As he ran his hands through the sand, he discovered singed teeth and bones scattered everywhere.

Just 40 feet from these remains lay a deep hole, covered by stones, where a large fire had been left to burn. It appeared to be a makeshift oven.

The footprints of three women were also spotted, leading to a nearby tree where they appeared to have been chained.

Noble had discovered just a fraction of the atrocities carried out by Police constables Graham St Jack and Denis Regan, and a group of 11 locals. Atrocities now known as the Forrest River massacres.

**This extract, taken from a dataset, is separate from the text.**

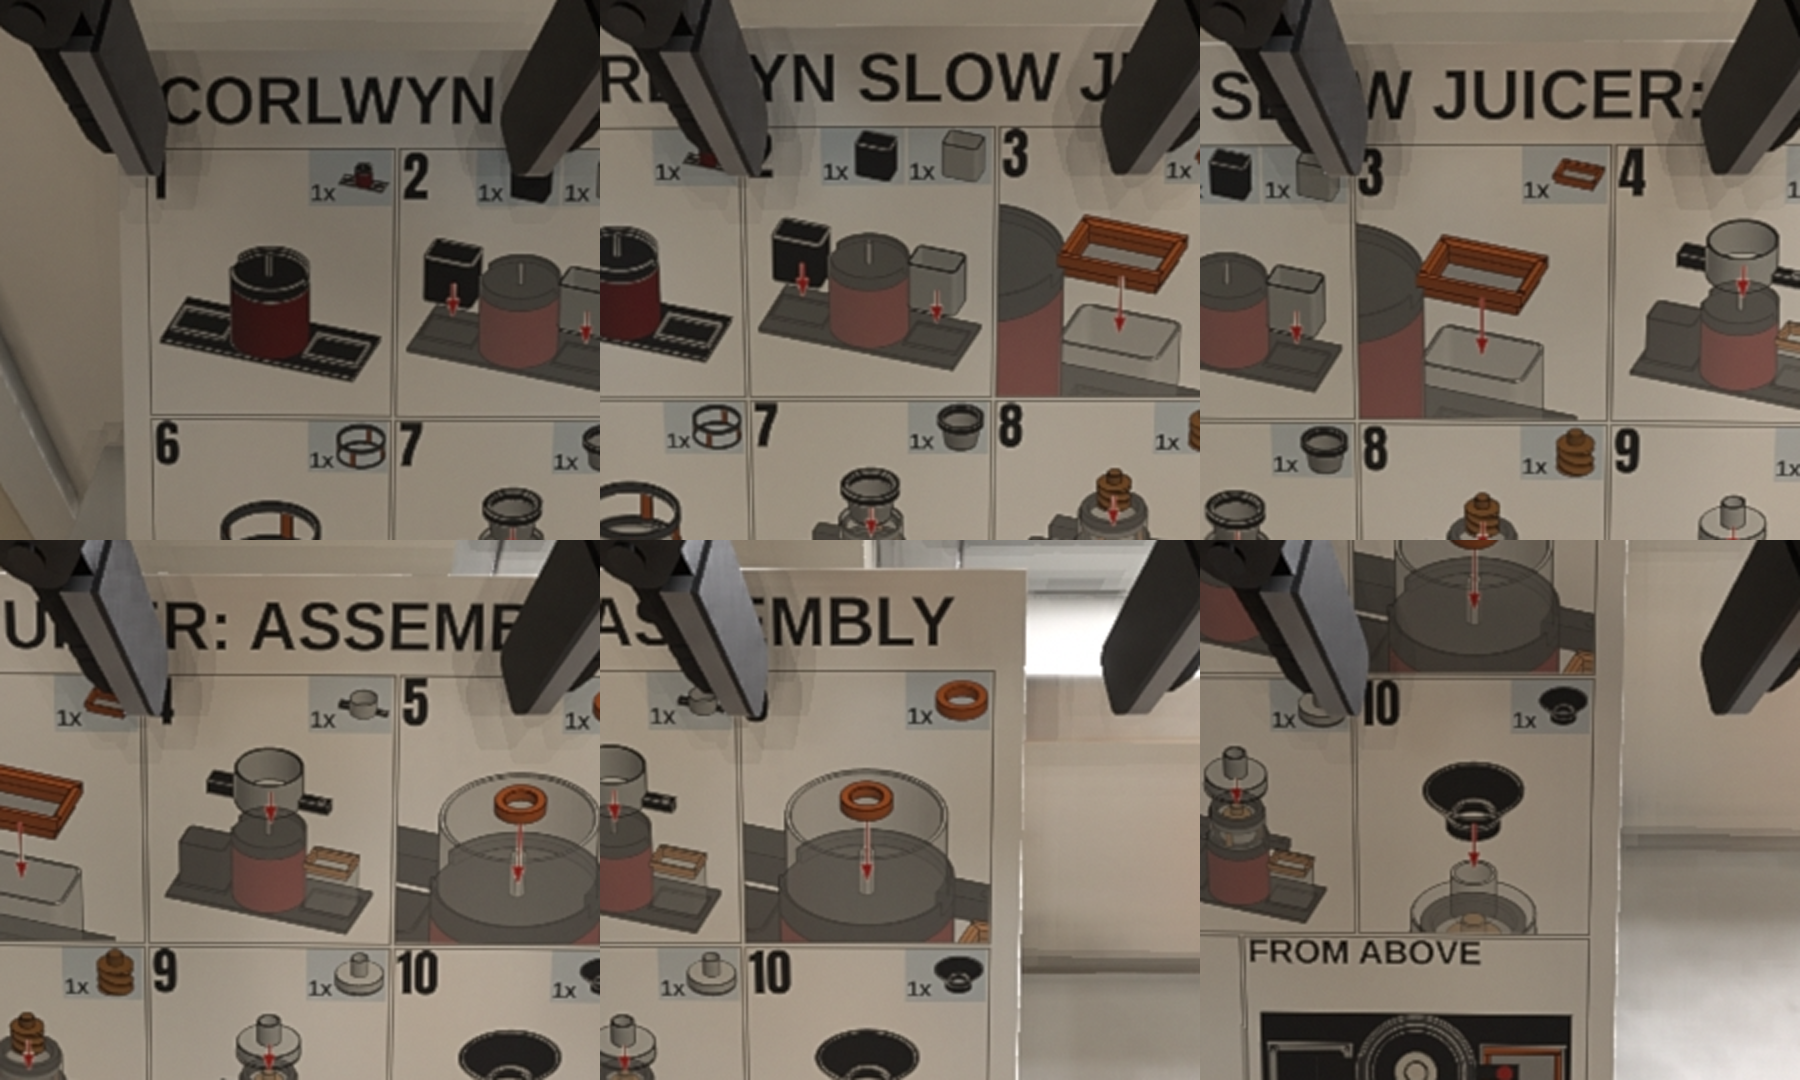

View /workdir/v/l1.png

These reprisals were inflicted after an Aboriginal man named Lumbia murdered pastoralist Frederick Hay, for the rape of his wife, Anguloo.

Rev. James Noble performing a christening at the Forrest River Mission a year before the massacre, 1925. From the State Library of WA collection, courtesy of Wilma and Harry Venville

Although the group killed many, their attempts to conceal their crimes failed, as Noble’s Great Granddaughter, Tabatha Saunders explains.

“They thought they could hide the massacres, but my Great Grandfather found the evidence,” she says.

Saunders, a Badtjala and Bidjara woman based in Brisbane, learned of her Great Grandfather’s harrowing discovery by accident. Most of her Great Grandparents had died before she was born, so she decided to learn more about them.

After some googling and skimming through theological websites, she saw James’ name mentioned in connection with the massacres. “I looked into it further and was surprised and horrified to discover that he was the tracker who discovered the [victims’] remains,” says Saunders.

“I can’t even comprehend how he tried to understand or cope with this atrocity,” she says. “What horrors must have been going through his mind as he walked along the sand that day?”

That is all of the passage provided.